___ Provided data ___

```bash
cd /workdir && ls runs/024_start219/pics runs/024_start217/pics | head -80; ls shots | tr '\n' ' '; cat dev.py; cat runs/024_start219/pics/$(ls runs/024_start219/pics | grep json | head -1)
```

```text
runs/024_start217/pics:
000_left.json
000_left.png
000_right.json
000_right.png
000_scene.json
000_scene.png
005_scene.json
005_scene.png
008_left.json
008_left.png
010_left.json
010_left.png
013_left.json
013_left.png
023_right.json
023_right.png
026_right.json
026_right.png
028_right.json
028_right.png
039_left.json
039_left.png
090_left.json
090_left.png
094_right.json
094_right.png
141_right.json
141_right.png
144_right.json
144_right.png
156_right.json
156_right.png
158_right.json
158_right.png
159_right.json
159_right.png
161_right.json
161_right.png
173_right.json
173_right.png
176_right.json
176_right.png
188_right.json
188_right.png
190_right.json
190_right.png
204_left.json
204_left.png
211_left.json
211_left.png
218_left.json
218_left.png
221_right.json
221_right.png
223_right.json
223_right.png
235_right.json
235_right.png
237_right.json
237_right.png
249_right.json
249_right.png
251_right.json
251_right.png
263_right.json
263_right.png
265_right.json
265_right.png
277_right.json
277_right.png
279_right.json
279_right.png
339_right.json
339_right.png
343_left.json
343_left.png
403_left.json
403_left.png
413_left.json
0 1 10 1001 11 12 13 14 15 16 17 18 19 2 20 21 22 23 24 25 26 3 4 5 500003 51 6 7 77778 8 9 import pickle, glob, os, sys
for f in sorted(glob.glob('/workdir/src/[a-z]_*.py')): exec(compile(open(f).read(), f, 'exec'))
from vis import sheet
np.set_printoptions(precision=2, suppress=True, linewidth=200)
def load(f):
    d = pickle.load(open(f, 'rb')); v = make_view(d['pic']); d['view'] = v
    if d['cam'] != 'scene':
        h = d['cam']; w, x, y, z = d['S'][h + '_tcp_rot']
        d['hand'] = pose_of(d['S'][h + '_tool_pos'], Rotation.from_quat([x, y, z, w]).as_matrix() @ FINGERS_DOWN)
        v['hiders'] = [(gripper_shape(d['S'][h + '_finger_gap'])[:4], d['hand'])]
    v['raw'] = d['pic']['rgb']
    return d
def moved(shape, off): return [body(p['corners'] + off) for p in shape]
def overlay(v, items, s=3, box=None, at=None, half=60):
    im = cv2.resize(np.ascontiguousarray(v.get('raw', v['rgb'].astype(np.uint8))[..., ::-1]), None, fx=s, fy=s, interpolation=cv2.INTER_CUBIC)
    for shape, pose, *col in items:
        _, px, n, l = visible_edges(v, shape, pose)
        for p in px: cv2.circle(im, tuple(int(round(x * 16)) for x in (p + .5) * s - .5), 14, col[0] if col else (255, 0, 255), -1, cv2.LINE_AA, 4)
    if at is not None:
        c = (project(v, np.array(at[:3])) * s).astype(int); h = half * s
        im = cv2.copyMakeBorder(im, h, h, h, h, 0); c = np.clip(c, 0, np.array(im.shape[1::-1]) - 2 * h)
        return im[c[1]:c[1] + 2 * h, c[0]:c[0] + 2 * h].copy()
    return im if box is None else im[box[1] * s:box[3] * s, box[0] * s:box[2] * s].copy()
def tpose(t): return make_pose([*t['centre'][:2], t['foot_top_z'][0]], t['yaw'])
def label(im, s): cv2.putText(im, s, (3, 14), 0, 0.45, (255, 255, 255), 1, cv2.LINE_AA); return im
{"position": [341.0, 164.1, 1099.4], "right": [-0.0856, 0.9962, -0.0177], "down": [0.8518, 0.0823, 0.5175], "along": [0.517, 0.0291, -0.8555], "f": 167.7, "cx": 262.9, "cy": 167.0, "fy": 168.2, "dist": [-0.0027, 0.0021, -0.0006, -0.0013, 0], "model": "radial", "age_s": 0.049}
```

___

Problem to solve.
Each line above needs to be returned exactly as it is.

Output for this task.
```bash
cd /workdir && ls runs/024_start219/pics runs/024_start217/pics | head -80; ls shots | tr '\n' ' '; cat dev.py; cat runs/024_start219/pics/$(ls runs/024_start219/pics | grep json | head -1)
```

```text
runs/024_start217/pics:
000_left.json
000_left.png
000_right.json
000_right.png
000_scene.json
000_scene.png
005_scene.json
005_scene.png
008_left.json
008_left.png
010_left.json
010_left.png
013_left.json
013_left.png
023_right.json
023_right.png
026_right.json
026_right.png
028_right.json
028_right.png
039_left.json
039_left.png
090_left.json
090_left.png
094_right.json
094_right.png
141_right.json
141_right.png
144_right.json
144_right.png
156_right.json
156_right.png
158_right.json
158_right.png
159_right.json
159_right.png
161_right.json
161_right.png
173_right.json
173_right.png
176_right.json
176_right.png
188_right.json
188_right.png
190_right.json
190_right.png
204_left.json
204_left.png
211_left.json
211_left.png
218_left.json
218_left.png
221_right.json
221_right.png
223_right.json
223_right.png
235_right.json
235_right.png
237_right.json
237_right.png
249_right.json
249_right.png
251_right.json
251_right.png
263_right.json
263_right.png
265_right.json
265_right.png
277_right.json
277_right.png
279_right.json
279_right.png
339_right.json
339_right.png
343_left.json
343_left.png
403_left.json
403_left.png
413_left.json
0 1 10 1001 11 12 13 14 15 16 17 18 19 2 20 21 22 23 24 25 26 3 4 5 500003 51 6 7 77778 8 9 import pickle, glob, os, sys
for f in sorted(glob.glob('/workdir/src/[a-z]_*.py')): exec(compile(open(f).read(), f, 'exec'))
from vis import sheet
np.set_printoptions(precision=2, suppress=True, linewidth=200)
def load(f):
    d = pickle.load(open(f, 'rb')); v = make_view(d['pic']); d['view'] = v
    if d['cam'] != 'scene':
        h = d['cam']; w, x, y, z = d['S'][h + '_tcp_rot']
        d['hand'] = pose_of(d['S'][h + '_tool_pos'], Rotation.from_quat([x, y, z, w]).as_matrix() @ FINGERS_DOWN)
        v['hiders'] = [(gripper_shape(d['S'][h + '_finger_gap'])[:4], d['hand'])]
    v['raw'] = d['pic']['rgb']
    return d
def moved(shape, off): return [body(p['corners'] + off) for p in shape]
def overlay(v, items, s=3, box=None, at=None, half=60):
    im = cv2.resize(np.ascontiguousarray(v.get('raw', v['rgb'].astype(np.uint8))[..., ::-1]), None, fx=s, fy=s, interpolation=cv2.INTER_CUBIC)
    for shape, pose, *col in items:
        _, px, n, l = visible_edges(v, shape, pose)
        for p in px: cv2.circle(im, tuple(int(round(x * 16)) for x in (p + .5) * s - .5), 14, col[0] if col else (255, 0, 255), -1, cv2.LINE_AA, 4)
    if at is not None:
        c = (project(v, np.array(at[:3])) * s).astype(int); h = half * s
        im = cv2.copyMakeBorder(im, h, h, h, h, 0); c = np.clip(c, 0, np.array(im.shape[1::-1]) - 2 * h)
        return im[c[1]:c[1] + 2 * h, c[0]:c[0] + 2 * h].copy()
    return im if box is None else im[box[1] * s:box[3] * s, box[0] * s:box[2] * s].copy()
def tpose(t): return make_pose([*t['centre'][:2], t['foot_top_z'][0]], t['yaw'])
def label(im, s): cv2.putText(im, s, (3, 14), 0, 0.45, (255, 255, 255), 1, cv2.LINE_AA); return im
{"position": [341.0, 164.1, 1099.4], "right": [-0.0856, 0.9962, -0.0177], "down": [0.8518, 0.0823, 0.5175], "along": [0.517, 0.0291, -0.8555], "f": 167.7, "cx": 262.9, "cy": 167.0, "fy": 168.2, "dist": [-0.0027, 0.0021, -0.0006, -0.0013, 0], "model": "radial", "age_s": 0.049}
```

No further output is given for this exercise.